Ô père des tendresses, j’espère en toi, je crois en toi. Que béni soit ton nom ! que bénies soient tes œuvres et bénie soit ta colère même si elle tombe sur ma tête ! Je l’ai mérité, grâce ! Arrache l’orgueil de mon cœur et les rébellions de mon esprit. S’il faut que mes yeux soient tentés, que mes pieds trébuchent, que ma croyance défaille, ah ! que je sois plutôt comme les aveugles qui tâtonnent les murs, comme les paralytiques qui se traînent sur le ventre, et comme les pauvres idiots qui n’ont pas le sens de manger. Je m’humilierai de toutes mes forces, je m’abaisserai plus bas que la boue, plus bas que les fourmis et que les vers de terre. Toi seul es haut ! je ne cherche pas à te trouver, mais à t’aimer !
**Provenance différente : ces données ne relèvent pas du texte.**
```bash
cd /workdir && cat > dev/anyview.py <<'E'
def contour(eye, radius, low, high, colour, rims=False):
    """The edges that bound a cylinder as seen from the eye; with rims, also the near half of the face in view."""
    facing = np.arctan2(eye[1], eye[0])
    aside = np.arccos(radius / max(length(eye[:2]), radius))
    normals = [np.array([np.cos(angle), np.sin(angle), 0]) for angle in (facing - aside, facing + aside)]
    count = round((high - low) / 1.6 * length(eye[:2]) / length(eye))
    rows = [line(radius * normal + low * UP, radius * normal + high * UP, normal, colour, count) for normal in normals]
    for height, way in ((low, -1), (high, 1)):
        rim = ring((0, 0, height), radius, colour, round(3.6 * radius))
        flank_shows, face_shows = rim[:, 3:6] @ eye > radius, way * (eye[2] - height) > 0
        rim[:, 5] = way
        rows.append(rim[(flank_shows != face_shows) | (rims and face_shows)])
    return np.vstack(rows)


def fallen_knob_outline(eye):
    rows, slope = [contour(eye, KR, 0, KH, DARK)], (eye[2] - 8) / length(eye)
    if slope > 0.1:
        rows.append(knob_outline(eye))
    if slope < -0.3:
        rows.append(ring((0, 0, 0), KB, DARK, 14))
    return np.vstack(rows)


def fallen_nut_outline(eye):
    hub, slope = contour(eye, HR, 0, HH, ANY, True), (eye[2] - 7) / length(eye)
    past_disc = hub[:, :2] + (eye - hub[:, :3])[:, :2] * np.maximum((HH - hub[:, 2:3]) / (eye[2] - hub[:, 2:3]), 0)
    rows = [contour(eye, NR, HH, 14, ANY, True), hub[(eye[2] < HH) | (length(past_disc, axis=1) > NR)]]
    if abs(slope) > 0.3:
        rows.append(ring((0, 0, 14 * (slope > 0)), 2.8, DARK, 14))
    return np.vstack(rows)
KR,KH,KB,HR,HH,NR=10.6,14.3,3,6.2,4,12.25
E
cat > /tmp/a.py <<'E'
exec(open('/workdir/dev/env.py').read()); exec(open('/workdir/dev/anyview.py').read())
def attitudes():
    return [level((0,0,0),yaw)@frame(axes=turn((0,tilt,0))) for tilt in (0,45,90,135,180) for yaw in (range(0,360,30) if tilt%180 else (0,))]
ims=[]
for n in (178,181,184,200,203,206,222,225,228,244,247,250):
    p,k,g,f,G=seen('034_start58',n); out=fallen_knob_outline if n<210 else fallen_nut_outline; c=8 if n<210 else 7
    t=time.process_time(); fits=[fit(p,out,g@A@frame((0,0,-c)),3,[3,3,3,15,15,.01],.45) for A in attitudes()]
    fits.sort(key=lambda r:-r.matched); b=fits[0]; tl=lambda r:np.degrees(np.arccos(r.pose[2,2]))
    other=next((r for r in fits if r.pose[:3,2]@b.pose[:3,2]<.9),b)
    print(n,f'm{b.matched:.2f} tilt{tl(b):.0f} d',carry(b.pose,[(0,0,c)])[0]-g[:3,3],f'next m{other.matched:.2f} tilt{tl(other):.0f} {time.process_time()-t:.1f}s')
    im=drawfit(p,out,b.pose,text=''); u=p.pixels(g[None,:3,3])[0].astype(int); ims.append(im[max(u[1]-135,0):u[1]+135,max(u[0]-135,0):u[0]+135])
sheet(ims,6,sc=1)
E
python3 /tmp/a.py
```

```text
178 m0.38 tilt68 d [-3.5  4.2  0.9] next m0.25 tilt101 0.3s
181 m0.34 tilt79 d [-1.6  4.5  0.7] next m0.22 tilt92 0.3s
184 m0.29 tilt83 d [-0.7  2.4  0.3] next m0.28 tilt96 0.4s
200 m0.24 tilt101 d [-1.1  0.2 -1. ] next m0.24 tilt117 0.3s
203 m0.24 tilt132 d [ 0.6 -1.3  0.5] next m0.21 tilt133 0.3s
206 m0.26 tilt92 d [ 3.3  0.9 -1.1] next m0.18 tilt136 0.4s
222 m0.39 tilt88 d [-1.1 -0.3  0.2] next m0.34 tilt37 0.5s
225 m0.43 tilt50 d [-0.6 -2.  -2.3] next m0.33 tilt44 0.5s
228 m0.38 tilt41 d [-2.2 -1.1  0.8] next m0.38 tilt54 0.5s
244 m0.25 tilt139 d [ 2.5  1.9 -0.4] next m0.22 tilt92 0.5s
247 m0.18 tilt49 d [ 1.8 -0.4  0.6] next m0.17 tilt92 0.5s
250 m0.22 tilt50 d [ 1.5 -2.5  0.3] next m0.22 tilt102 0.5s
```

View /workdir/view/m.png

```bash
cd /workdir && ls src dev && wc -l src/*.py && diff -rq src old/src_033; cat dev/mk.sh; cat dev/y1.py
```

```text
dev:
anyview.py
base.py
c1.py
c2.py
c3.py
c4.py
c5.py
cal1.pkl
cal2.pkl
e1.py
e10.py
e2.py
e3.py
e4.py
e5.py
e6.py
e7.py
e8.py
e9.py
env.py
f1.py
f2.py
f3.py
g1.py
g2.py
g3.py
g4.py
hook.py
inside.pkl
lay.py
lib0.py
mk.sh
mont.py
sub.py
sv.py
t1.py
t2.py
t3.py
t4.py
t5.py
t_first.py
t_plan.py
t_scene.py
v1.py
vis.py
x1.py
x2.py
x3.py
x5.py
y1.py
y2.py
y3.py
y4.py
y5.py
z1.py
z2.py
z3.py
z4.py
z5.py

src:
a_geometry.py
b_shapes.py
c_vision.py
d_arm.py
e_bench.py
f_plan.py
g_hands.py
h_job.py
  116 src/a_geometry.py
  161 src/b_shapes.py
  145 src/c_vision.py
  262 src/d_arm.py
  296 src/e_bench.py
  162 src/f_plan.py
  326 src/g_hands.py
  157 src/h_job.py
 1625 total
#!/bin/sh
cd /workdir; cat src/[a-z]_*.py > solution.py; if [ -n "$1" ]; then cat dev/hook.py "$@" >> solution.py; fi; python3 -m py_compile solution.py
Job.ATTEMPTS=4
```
Je ne désire pas vivre, je ne désire pas mourir, j’ai peur de te déplaire ; fais-moi vivre si tu veux, appelle-moi quand tu voudras, je suis ton serviteur. Accorde à ma bouche les mots convenables, à mon cœur la componction, à ma ferveur la durée. Ô Sainte Vierge ! ô Jésus ! ô Saint-Esprit ! miséricorde ! miséricorde !

Je répéterai ton nom tous les jours et toutes les nuits, je l’écrirai avec mes mains sur les rochers, avec mes pas je le tracerai sur la poussière ; en travaillant je prierai, même en dormant je prierai encore… Oh ! Dieu ! Dieu ! Dieu ! Dieu !

Quelque chose qui est immense, quelque chose d’infini et d’une suavité turbulente, ouvre des ailes dans mon âme pour m’emporter vers toi, et ma tête est plus calme ; il me semble que l’enfer s’éloigne… tu me souris dans ta clémence.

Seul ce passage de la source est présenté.